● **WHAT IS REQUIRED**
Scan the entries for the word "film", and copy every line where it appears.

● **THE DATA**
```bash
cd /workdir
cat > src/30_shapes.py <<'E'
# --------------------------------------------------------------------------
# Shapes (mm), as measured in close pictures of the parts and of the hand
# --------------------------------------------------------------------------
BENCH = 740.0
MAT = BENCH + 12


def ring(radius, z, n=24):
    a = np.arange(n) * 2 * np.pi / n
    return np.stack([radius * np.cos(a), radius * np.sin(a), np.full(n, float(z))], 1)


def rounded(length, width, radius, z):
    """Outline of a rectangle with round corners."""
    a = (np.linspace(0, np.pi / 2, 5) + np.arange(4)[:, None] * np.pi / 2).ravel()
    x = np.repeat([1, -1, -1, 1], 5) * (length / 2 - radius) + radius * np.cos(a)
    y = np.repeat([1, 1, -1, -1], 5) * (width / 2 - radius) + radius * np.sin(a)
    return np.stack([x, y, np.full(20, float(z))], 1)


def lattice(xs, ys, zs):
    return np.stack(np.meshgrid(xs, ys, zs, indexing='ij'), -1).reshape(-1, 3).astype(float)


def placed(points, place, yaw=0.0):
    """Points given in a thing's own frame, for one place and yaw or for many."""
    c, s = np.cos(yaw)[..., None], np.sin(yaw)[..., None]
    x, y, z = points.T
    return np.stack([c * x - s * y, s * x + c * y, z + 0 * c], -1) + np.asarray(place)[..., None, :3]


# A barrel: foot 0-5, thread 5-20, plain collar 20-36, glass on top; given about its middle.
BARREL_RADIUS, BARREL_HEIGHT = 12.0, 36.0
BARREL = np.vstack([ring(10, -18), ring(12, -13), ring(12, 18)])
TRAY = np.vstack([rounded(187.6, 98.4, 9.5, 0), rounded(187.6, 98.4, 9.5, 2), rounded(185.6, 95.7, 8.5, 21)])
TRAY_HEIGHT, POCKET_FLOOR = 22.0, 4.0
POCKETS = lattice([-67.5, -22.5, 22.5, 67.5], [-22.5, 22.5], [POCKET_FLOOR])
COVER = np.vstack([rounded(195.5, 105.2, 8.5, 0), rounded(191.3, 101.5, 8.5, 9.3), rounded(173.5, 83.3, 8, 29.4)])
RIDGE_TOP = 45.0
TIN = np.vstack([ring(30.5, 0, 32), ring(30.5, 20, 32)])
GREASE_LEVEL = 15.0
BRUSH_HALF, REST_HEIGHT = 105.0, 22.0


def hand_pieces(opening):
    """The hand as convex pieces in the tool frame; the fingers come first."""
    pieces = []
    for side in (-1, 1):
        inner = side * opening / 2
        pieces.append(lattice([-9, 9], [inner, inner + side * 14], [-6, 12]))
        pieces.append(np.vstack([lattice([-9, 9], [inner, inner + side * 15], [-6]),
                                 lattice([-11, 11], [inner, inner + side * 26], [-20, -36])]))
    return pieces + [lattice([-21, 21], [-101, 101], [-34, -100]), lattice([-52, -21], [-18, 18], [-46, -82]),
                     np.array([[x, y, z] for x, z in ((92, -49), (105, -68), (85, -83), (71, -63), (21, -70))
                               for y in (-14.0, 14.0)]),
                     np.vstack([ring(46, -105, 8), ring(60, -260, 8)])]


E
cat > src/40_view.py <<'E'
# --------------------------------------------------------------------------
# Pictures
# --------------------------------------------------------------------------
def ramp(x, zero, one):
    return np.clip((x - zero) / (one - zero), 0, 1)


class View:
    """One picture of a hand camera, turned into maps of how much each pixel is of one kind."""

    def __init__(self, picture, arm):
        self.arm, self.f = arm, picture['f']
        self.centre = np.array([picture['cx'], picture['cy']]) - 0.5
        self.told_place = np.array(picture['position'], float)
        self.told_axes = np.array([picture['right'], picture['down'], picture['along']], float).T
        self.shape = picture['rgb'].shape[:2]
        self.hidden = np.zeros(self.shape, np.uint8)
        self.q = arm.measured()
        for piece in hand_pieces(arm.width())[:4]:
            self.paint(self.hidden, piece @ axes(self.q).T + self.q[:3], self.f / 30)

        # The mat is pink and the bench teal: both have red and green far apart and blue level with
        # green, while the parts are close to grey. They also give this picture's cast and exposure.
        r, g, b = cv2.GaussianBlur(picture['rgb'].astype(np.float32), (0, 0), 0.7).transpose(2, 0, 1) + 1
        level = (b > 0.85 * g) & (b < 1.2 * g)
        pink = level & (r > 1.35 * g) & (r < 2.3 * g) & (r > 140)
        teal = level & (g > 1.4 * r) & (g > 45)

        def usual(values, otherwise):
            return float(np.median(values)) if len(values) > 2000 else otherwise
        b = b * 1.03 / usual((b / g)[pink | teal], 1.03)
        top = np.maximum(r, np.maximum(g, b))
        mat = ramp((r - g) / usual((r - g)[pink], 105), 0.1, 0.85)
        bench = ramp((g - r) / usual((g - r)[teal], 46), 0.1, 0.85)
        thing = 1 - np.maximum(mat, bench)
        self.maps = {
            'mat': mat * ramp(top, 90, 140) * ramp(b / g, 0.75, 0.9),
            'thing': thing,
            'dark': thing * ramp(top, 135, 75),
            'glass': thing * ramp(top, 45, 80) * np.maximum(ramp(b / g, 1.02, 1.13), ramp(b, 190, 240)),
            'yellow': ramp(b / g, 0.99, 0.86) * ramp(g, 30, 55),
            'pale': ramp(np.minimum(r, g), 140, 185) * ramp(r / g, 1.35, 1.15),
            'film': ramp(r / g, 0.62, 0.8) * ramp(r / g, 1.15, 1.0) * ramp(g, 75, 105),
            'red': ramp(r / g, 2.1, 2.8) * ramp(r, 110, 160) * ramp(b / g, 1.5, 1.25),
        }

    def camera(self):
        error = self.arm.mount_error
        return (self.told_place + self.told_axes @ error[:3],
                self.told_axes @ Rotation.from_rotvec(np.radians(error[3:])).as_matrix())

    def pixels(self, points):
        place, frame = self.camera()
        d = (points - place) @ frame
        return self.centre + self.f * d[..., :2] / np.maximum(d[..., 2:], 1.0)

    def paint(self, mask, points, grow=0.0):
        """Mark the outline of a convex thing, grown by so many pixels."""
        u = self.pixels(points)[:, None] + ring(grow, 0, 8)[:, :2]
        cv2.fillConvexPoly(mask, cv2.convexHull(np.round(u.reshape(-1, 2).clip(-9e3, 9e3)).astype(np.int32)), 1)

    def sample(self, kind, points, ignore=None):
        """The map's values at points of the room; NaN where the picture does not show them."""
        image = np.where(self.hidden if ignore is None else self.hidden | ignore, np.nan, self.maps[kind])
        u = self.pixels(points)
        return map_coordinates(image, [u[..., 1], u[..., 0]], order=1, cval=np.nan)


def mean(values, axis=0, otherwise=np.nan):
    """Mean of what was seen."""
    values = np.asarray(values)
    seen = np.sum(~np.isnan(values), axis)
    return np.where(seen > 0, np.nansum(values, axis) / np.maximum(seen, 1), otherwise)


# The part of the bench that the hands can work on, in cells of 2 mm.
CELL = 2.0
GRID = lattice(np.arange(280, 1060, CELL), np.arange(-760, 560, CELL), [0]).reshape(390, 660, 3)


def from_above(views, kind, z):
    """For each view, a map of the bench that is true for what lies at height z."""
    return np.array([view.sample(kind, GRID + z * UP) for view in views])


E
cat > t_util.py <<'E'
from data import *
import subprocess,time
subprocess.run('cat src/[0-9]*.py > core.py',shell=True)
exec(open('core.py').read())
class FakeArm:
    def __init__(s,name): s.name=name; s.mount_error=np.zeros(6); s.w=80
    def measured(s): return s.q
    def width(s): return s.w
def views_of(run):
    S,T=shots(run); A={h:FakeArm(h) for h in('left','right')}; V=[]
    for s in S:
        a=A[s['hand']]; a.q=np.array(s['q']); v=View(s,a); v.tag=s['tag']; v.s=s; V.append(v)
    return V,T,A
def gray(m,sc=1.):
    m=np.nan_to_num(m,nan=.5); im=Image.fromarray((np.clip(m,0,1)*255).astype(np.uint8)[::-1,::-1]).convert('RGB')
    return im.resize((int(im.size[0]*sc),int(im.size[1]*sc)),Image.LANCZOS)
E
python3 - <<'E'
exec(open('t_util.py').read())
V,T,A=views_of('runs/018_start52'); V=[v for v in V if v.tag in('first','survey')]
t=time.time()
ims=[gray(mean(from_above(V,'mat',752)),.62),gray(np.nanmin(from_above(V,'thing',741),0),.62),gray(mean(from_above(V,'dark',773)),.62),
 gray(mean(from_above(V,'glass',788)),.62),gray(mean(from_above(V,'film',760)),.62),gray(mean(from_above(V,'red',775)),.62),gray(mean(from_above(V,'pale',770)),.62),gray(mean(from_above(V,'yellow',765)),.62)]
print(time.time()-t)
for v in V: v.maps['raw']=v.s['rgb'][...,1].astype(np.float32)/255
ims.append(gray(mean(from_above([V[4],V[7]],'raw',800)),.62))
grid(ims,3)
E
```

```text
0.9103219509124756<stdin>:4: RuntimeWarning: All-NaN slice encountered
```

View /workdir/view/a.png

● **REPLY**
            'film': ramp(r / g, 0.62, 0.8) * ramp(r / g, 1.15, 1.0) * ramp(g, 75, 105),
 gray(mean(from_above(V,'glass',788)),.62),gray(mean(from_above(V,'film',760)),.62),gray(mean(from_above(V,'red',775)),.62),gray(mean(from_above(V,'pale',770)),.62),gray(mean(from_above(V,'yellow',765)),.62)]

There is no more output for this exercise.